Klima der Zukunft nachgestellt

Für Mais und Sorghum-Hirsen sind das keine guten Nachrichten. Bei ihnen droht bei geringen Niederschlägen und höheren Temperaturen Trockenstress. Wie sich die geänderten Bedingungen genau auf die Pflanzen auswirken, haben nun erstmals Forscher vom Johann Heinrich von Thünen-Institut untersucht, dem Bundesforschungsinstitut für Ländliche Räume, Wald und Fischerei. Die Wissenschaftler um Remy Manderscheid vom Institut für Biodiversität haben das geänderte Klima auf einem Freiland-Versuchsfeld nachgestellt. So sollte der Wasserbedarf von Mais und Sorghum in Abhängigkeit von Temperatur und Kohlendioxid-Gehalt in der Atmosphäre ermittelt werden.
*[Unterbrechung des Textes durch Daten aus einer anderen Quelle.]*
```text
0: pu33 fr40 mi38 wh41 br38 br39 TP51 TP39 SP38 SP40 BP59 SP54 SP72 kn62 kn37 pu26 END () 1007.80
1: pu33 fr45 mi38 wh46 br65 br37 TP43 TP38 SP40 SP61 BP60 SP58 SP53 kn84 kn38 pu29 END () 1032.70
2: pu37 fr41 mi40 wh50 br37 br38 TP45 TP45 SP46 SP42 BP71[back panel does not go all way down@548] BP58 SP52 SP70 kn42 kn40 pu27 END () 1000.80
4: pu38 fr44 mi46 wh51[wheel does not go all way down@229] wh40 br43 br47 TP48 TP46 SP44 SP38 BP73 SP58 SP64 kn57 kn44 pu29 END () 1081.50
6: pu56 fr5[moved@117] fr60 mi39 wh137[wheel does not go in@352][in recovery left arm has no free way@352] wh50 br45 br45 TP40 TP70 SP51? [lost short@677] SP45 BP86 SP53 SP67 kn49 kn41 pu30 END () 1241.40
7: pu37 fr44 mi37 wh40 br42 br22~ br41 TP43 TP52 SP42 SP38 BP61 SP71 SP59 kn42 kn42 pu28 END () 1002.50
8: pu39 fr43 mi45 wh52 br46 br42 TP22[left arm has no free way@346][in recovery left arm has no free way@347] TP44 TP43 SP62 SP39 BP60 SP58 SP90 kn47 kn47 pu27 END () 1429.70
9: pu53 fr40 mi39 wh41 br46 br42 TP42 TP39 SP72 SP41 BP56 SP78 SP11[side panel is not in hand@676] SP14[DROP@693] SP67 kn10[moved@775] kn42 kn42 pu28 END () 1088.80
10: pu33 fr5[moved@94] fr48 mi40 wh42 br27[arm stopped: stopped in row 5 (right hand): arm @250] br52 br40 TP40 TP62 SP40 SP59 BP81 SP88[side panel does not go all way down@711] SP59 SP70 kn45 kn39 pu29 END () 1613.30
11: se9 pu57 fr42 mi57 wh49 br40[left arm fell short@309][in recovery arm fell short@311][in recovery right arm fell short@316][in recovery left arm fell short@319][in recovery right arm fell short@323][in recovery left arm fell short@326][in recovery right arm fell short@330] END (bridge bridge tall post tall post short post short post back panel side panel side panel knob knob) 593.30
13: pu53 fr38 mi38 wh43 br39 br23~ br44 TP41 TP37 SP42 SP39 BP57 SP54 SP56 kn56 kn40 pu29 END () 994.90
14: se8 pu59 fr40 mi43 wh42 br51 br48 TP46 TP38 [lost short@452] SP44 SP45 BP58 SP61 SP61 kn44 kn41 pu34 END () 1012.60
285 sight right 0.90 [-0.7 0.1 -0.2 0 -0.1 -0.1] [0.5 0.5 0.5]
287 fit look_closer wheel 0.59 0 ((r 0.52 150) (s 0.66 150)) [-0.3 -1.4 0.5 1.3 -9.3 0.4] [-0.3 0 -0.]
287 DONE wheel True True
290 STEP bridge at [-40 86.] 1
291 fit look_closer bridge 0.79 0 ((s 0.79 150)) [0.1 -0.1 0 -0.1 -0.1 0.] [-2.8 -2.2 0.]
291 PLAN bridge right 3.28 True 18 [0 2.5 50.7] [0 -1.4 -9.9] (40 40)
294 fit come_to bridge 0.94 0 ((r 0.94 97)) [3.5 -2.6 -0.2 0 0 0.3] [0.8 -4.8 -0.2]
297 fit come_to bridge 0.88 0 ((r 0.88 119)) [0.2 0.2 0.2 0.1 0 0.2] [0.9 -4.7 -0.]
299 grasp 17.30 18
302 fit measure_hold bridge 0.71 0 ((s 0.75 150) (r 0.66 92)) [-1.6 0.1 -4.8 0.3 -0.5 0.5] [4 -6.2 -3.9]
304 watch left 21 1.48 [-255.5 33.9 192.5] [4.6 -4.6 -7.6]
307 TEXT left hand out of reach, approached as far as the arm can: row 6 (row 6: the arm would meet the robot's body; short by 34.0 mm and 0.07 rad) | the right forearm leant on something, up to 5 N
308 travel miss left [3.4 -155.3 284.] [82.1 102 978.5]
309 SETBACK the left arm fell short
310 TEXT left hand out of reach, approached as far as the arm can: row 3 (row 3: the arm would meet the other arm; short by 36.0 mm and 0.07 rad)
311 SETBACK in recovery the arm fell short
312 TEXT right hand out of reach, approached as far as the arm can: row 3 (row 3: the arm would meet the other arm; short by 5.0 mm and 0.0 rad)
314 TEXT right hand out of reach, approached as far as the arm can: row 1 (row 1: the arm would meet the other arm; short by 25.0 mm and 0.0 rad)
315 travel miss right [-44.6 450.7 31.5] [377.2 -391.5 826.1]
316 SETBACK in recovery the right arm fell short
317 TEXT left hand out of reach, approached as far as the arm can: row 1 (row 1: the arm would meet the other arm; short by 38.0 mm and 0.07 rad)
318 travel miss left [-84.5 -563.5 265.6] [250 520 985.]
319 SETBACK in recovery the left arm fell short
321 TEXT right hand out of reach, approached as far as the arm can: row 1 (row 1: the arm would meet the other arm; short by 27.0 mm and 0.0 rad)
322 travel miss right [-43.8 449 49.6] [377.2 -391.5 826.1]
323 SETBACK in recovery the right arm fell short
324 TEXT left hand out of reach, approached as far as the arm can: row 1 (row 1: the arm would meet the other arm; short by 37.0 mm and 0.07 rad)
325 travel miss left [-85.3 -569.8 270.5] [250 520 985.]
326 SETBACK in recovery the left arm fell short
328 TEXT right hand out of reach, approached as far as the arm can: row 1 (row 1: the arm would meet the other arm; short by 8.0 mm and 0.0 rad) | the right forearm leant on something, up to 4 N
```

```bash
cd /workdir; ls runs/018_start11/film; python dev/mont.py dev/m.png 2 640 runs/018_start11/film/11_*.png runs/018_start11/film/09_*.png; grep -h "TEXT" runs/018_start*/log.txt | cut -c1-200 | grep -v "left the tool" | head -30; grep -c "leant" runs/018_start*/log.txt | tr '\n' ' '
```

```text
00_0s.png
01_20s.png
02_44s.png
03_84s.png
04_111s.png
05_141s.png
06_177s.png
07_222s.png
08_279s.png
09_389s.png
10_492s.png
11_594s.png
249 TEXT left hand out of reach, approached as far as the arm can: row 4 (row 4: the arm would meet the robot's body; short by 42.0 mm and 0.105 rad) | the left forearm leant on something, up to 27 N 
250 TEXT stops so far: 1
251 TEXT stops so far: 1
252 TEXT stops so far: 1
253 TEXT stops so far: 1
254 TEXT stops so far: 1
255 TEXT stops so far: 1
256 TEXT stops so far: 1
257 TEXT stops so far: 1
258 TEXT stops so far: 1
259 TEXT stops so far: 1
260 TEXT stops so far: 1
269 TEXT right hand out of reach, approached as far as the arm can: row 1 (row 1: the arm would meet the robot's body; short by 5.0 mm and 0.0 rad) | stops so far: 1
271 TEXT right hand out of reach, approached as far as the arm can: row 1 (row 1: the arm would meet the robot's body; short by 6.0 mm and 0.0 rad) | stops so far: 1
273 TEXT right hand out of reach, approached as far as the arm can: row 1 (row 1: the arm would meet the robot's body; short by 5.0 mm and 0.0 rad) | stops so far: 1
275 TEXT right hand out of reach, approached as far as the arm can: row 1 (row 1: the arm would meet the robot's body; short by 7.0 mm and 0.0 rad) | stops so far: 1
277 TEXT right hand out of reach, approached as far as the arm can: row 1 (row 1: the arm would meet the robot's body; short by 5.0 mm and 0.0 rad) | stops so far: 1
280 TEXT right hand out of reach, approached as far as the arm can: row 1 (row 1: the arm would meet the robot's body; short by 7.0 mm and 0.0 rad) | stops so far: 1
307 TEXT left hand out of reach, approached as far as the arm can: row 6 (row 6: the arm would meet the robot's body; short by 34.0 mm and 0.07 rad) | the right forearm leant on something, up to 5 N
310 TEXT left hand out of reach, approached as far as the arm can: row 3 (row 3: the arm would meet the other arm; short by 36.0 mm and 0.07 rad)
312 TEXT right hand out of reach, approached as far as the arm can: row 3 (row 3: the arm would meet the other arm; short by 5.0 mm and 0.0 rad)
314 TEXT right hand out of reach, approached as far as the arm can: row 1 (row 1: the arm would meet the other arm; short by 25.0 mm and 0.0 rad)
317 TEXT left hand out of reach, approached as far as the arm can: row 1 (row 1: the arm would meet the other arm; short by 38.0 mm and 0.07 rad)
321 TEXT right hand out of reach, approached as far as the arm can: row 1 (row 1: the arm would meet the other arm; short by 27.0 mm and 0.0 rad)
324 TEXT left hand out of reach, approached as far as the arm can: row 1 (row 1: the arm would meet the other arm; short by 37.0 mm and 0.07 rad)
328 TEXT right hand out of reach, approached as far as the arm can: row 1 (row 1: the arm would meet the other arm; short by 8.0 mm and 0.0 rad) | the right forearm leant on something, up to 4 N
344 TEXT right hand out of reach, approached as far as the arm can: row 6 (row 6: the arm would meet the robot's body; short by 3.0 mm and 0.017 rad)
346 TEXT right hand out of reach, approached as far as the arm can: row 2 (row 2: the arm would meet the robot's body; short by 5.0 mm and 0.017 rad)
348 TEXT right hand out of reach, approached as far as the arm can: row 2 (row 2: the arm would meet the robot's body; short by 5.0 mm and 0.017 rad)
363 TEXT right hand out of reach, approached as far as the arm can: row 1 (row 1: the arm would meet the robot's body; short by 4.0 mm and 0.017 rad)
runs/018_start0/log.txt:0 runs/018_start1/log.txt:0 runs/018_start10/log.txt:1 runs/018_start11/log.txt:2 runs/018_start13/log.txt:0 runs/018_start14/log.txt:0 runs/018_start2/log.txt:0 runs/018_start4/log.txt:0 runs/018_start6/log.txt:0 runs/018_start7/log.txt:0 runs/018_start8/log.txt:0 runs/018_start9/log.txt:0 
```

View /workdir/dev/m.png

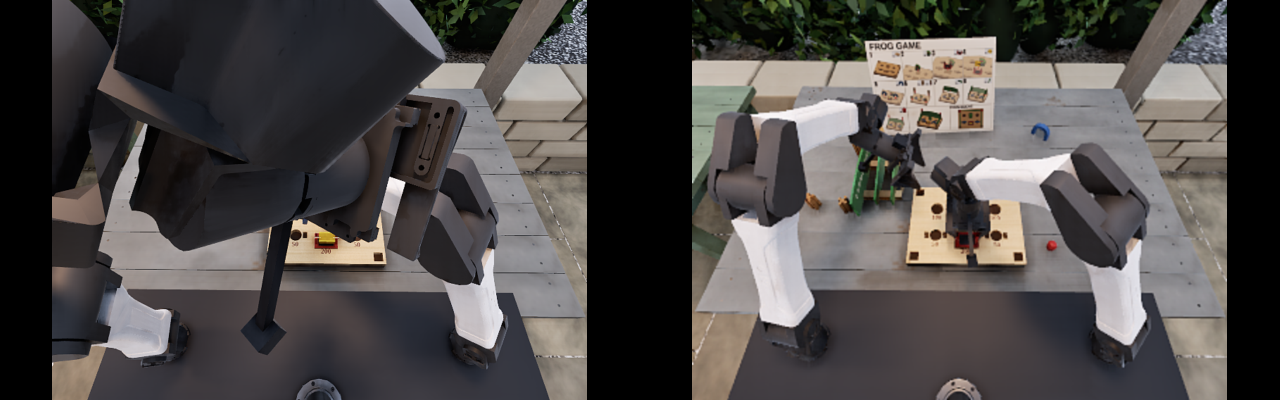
Das Ergebnis: Obwohl Mais und Sorghum sich äußerlich ähneln und auch vergleichbare Stoffwechsel aufweisen, ist der Anbau von Mais zumindest unter den heutigen Klimabedingungen in Mitteleuropa ressourceneffizienter. Denn die untersuchten Sorghum-Hirsearten haben für ihre Blattentwicklung einen höhere Temperaturansprüche als Mais. Das wirkt sich insbesondere bei früher Aussaat oder kühler Frühsommerwitterung aus.

Tiefere Wurzeln für mehr Wasser

Da der Mais dadurch eine im Vergleich bessere Wüchsigkeit zeige, schneide er im Hinblick auf die Wassernutzungseffizienz unter heutigen Klimabedingungen besser ab, berichten die Forscher. Ein Vorteil der Sorghum-Hirsen sei hingegen die vergleichsweise tiefe Bodendurchwurzelung. So könnten die Pflanzen bei Trockenstress das Wasser aus tieferen Schichten besser erschließen.

Diese Ergebnisse haben auch eine wichtige Aussagekraft für die Zukunft. Sie erlauben es abzuschätzen, welche Eigenschaften bei künftigen Saatgutlinien zu einem möglichst guten Ernteergebnis beitragen können. So müssten die ursprünglich aus Afrika stammenden Sorghum-Hirsen beispielsweise stärker an die hierzulande – trotz Klimaerwärmung – vergleichsweise kühle Witterung angepasst werden, um bei mangelnder Wasserversorgung ein ähnliches oder besseres Wachstum als Mais zu erzielen.